近日,一则微博使得清代 “女科学家”王贞仪进入了大众视野。事实上,西方早已将科学史作为科学教育和科学传播的重要途径,《自然》的脸书账号就介绍过她。王贞仪、班昭还和朱淑真、薛涛,穆桂英、花木兰等一起被命名为金星(金星的名字及含义参见“科学的神话起源”系列)上的山谷或陨石坑。其实,王贞仪并不是个例,清代闺阁之中曾经出现了一个“女科学家”群体。

能成为科学家的八字特征

《自然》杂志的脸书账号曾经介绍过王贞仪的事迹。

一、清代女畴人

《畴人传》是清末阮元(1764-1849)所做的中国天学(以区别于现代的天文学)与算学(以区别现代的数学)人物传记合集(畴人即此意),该书始作于乾隆六十年(1795年),完成于嘉庆四年(1799年),收入中国学者275人(全部为男性),西方学者41人。道光二十年(1840年),罗士琳撰《畴人传续编》6卷,收至道光初年,全书收入中国学者44人(全部为男性)。光绪十二年(1886年),诸可宝又撰《畴人传三编》7卷,收至光绪初年,全书收入中国学者113人(3名女性),15名西方学者,1名日本学者。光绪二十四年(1898年),黄钟骏更撰《畴人传四编》12卷,收入中国学者283名(5名女性),西方学者157名(4名女性)。这样经过几次增补,今合称《畴人传汇编》,包括上古时期至清末的诸多中华儿女,也有国外的数学家、天文学家。

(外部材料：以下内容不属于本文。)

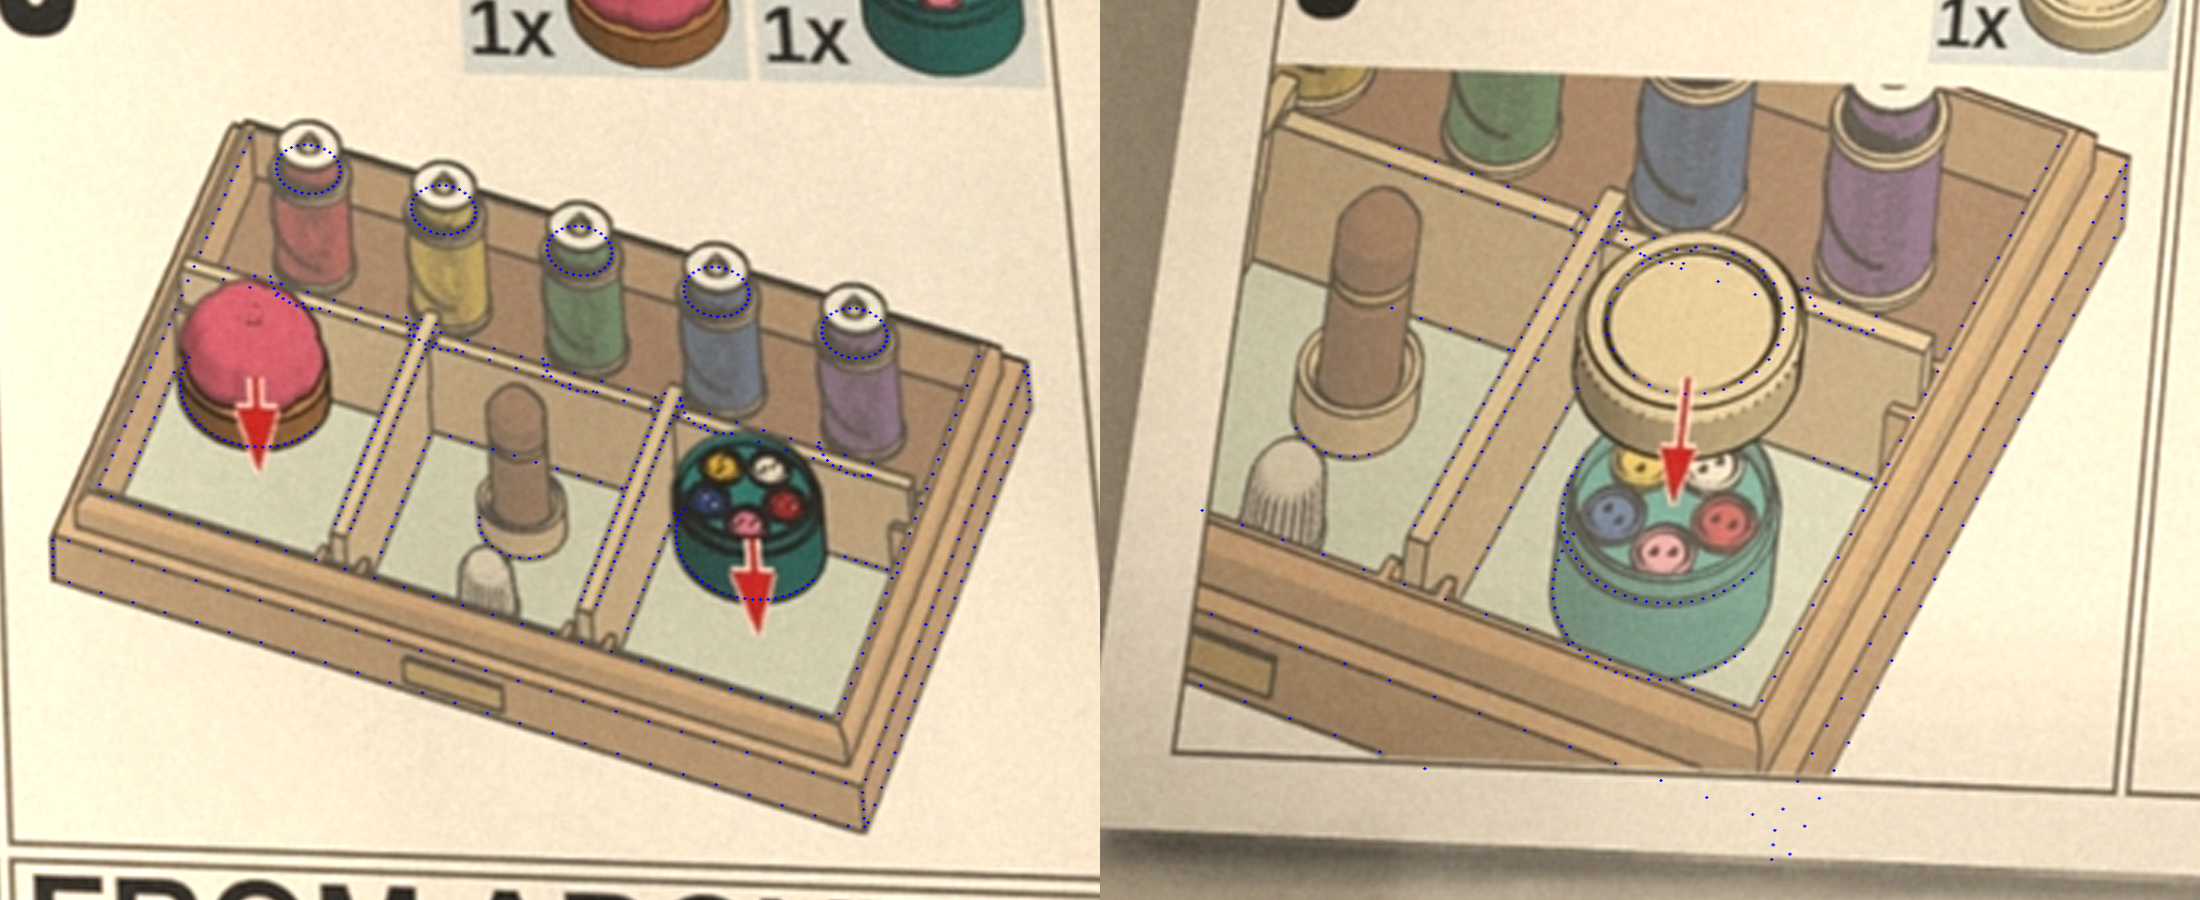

这些传主之间互有重叠,故不好直接计算女性比例,但显然女性比例是很低的了。中国的8位中,班昭为班固的妹妹,《汉书》的表及天文志即为其撰写,楚女为宋代楚衍之女,善算术,其余6位均为清朝人物,简要介绍如下。

(1)葛宜(1635-1671),字南有,海宁人,朱尔迈妻,出生于书香世家,葛氏与朱氏家族在历史上小有名气。葛宜“性娴静,喜读书,日坐小楼以笔墨自娱,书画奕算无不精妙。兼通西法,能以仪器测星象。著有《玉楼遗稿》二卷。与其女朱芬都是女诗人。

(2)沈绮,字素君,常熟人,“博通经史,兼通律历。著有《管窥一得》十二卷。”同时她也是清朝著名的女诗人,“为乾嘉时有名者”。

(3)王贞仪(1768-1796),字德卿,江宁人,清代学者王锡琛之女,宣化太守王者辅孙女,诸生詹枚妻。“记算淹贯,最嗜梅氏天算之学”,梅氏指的是明末清初的梅文鼎,与王锡阐齐名,都是有名的天算大师。王贞仪著有《西洋筹算增删》一卷、《重订策算证讹》一卷、《象数窥余》四卷、《术算简存》五卷、《筹算易知》一卷。

(4-5)钱洁,字瑜素,海虞顾山人,山阴陈鼎之次妻。钱洁“知书能诗”,媵妾名蕊珠者跟随钱洁学习,“善画,谙九章算术,能推步日月食,毫黍不爽。”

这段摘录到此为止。